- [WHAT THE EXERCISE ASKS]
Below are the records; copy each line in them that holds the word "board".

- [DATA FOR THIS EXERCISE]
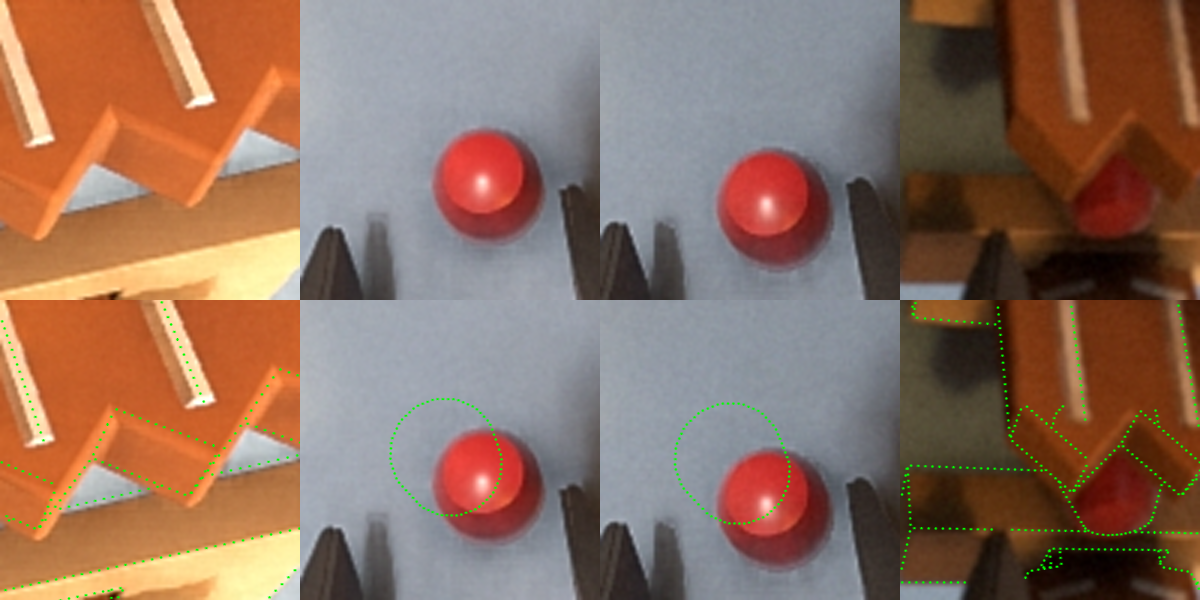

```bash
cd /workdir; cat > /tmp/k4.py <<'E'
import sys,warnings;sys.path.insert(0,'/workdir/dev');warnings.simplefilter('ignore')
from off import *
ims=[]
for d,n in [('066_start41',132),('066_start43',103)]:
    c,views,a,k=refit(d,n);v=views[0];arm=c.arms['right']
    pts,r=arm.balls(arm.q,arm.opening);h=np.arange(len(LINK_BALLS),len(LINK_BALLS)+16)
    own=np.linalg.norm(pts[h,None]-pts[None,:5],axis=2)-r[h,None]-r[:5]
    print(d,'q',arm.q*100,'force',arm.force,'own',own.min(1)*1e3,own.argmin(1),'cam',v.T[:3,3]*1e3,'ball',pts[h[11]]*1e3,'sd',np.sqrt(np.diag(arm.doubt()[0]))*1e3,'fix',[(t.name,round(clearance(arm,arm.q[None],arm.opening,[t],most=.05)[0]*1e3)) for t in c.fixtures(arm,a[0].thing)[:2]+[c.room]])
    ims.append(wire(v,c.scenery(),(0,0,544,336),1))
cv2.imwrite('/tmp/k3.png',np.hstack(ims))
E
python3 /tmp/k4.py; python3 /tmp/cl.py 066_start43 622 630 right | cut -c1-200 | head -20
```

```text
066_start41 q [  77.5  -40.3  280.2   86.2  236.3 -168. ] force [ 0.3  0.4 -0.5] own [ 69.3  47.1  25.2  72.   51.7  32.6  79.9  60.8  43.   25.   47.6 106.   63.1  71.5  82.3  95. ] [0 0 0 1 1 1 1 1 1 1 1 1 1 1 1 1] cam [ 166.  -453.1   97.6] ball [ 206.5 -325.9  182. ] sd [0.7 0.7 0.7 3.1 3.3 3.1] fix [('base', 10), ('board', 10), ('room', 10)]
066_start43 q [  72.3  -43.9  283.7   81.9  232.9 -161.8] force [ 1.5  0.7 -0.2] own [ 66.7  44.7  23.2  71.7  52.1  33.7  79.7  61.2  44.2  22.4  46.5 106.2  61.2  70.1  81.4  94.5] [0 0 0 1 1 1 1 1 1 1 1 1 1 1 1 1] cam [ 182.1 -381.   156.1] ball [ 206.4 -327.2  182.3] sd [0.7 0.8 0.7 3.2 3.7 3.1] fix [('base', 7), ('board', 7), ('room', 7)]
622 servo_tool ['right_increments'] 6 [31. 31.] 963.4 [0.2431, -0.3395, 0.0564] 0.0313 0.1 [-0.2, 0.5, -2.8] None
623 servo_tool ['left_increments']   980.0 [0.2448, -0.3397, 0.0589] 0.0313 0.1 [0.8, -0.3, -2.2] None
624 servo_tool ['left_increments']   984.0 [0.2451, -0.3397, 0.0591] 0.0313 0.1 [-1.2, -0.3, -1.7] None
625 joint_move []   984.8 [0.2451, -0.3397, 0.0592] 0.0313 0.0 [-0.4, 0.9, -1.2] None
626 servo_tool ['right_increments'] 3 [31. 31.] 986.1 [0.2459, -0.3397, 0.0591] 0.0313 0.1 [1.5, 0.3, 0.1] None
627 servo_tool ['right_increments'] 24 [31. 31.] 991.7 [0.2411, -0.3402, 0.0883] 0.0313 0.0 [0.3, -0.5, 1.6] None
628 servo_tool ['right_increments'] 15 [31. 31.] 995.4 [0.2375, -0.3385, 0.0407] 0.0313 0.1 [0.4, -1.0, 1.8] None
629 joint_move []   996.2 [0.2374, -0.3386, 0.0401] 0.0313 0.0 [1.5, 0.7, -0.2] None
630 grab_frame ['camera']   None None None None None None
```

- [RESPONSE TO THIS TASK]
066_start41 q [  77.5  -40.3  280.2   86.2  236.3 -168. ] force [ 0.3  0.4 -0.5] own [ 69.3  47.1  25.2  72.   51.7  32.6  79.9  60.8  43.   25.   47.6 106.   63.1  71.5  82.3  95. ] [0 0 0 1 1 1 1 1 1 1 1 1 1 1 1 1] cam [ 166.  -453.1   97.6] ball [ 206.5 -325.9  182. ] sd [0.7 0.7 0.7 3.1 3.3 3.1] fix [('base', 10), ('board', 10), ('room', 10)]
066_start43 q [  72.3  -43.9  283.7   81.9  232.9 -161.8] force [ 1.5  0.7 -0.2] own [ 66.7  44.7  23.2  71.7  52.1  33.7  79.7  61.2  44.2  22.4  46.5 106.2  61.2  70.1  81.4  94.5] [0 0 0 1 1 1 1 1 1 1 1 1 1 1 1 1] cam [ 182.1 -381.   156.1] ball [ 206.4 -327.2  182.3] sd [0.7 0.8 0.7 3.2 3.7 3.1] fix [('base', 7), ('board', 7), ('room', 7)]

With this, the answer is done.